How to Conduct a Technical SEO Audit of Your Site

06 Apr How to Conduct a Technical SEO Audit of Your Site

What will I learn? show

How to Conduct a Technical SEO Audit of Your Site

We all want our websites to rank high in Google search results. 

While you would’ve gotten away with keyword stuffing, backlinking from microsites, or buying backlinks from dodgy sources in the past, Google’s algorithm no longer rewards sites for engaging in these practices.

Google could now penalise your website by giving it a lower search ranking or omitting it from the results altogether.

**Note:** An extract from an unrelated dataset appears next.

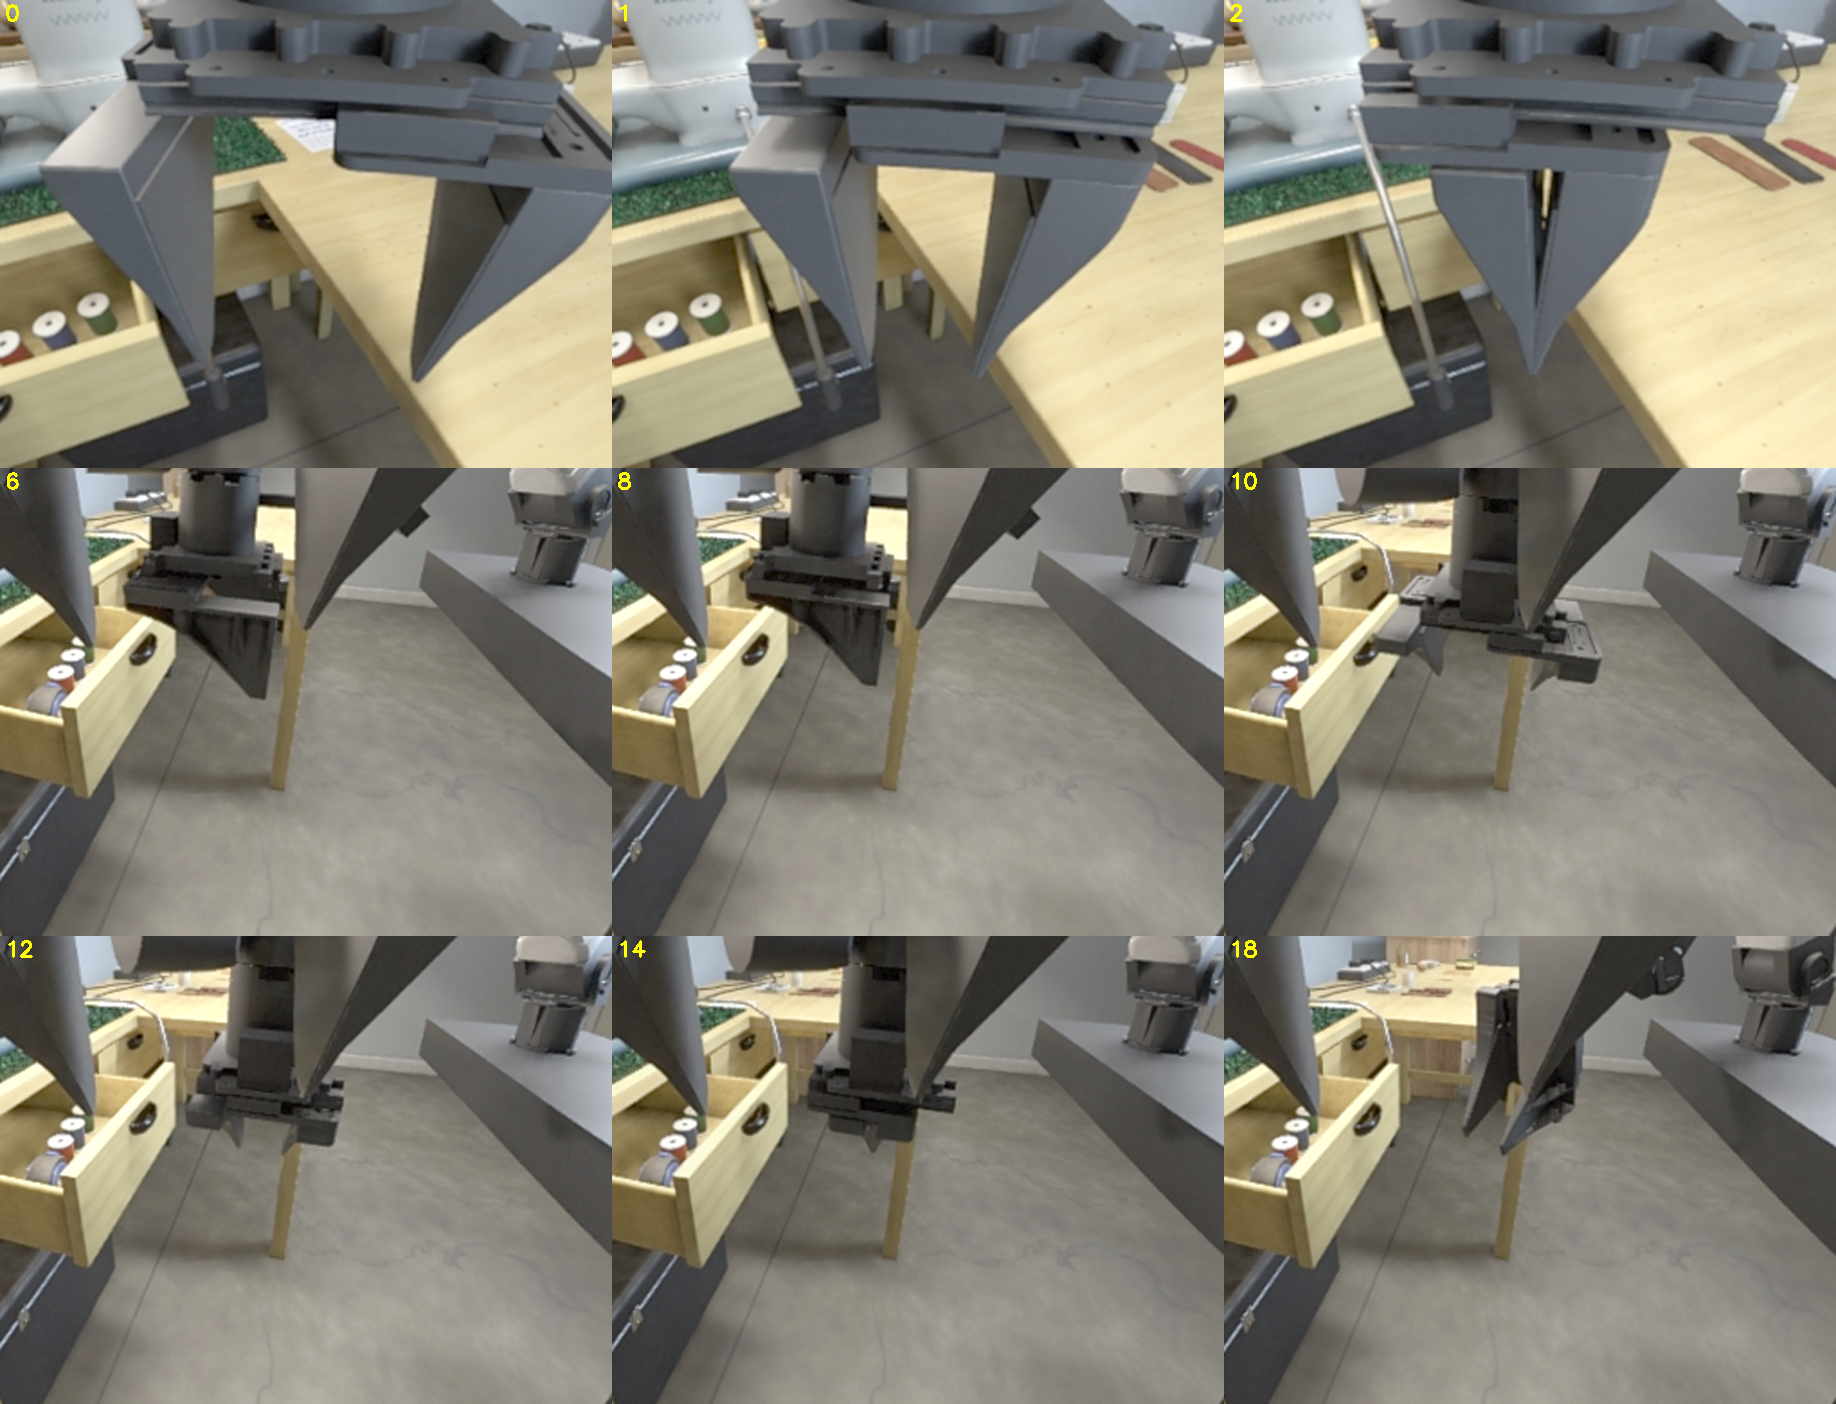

How do you improve your search ranking while keeping your site in the clear with Google? 

The first step is performing a technical SEO audit on your site. This will help you find technical aspects of your SEO that need to be fixed, as well as other factors that affect your site’s search engine performance. 

Also, Google changes its algorithm now and then, and the best practices you’re following now might no longer be helpful in the future. 

Conducting a technical SEO audit every few months will keep your site updated and help it retain or improve its rankings.

A healthy SEO profile is a crucial part of your brand’s digital marketing strategy. Read on to know how to conduct a comprehensive technical SEO audit on your site. 

1 – Test site speed

A slow-loading site affects your search engine performance in more ways than one. 

Users avoid visiting sites that take longer to load. Those who do try to visit slow-loading pages often close the browser tab in just a few seconds. 

Why are these issues crucial to your SEO? 

Google considers the amount of traffic your site generates and its bounce rate when it ranks your site. 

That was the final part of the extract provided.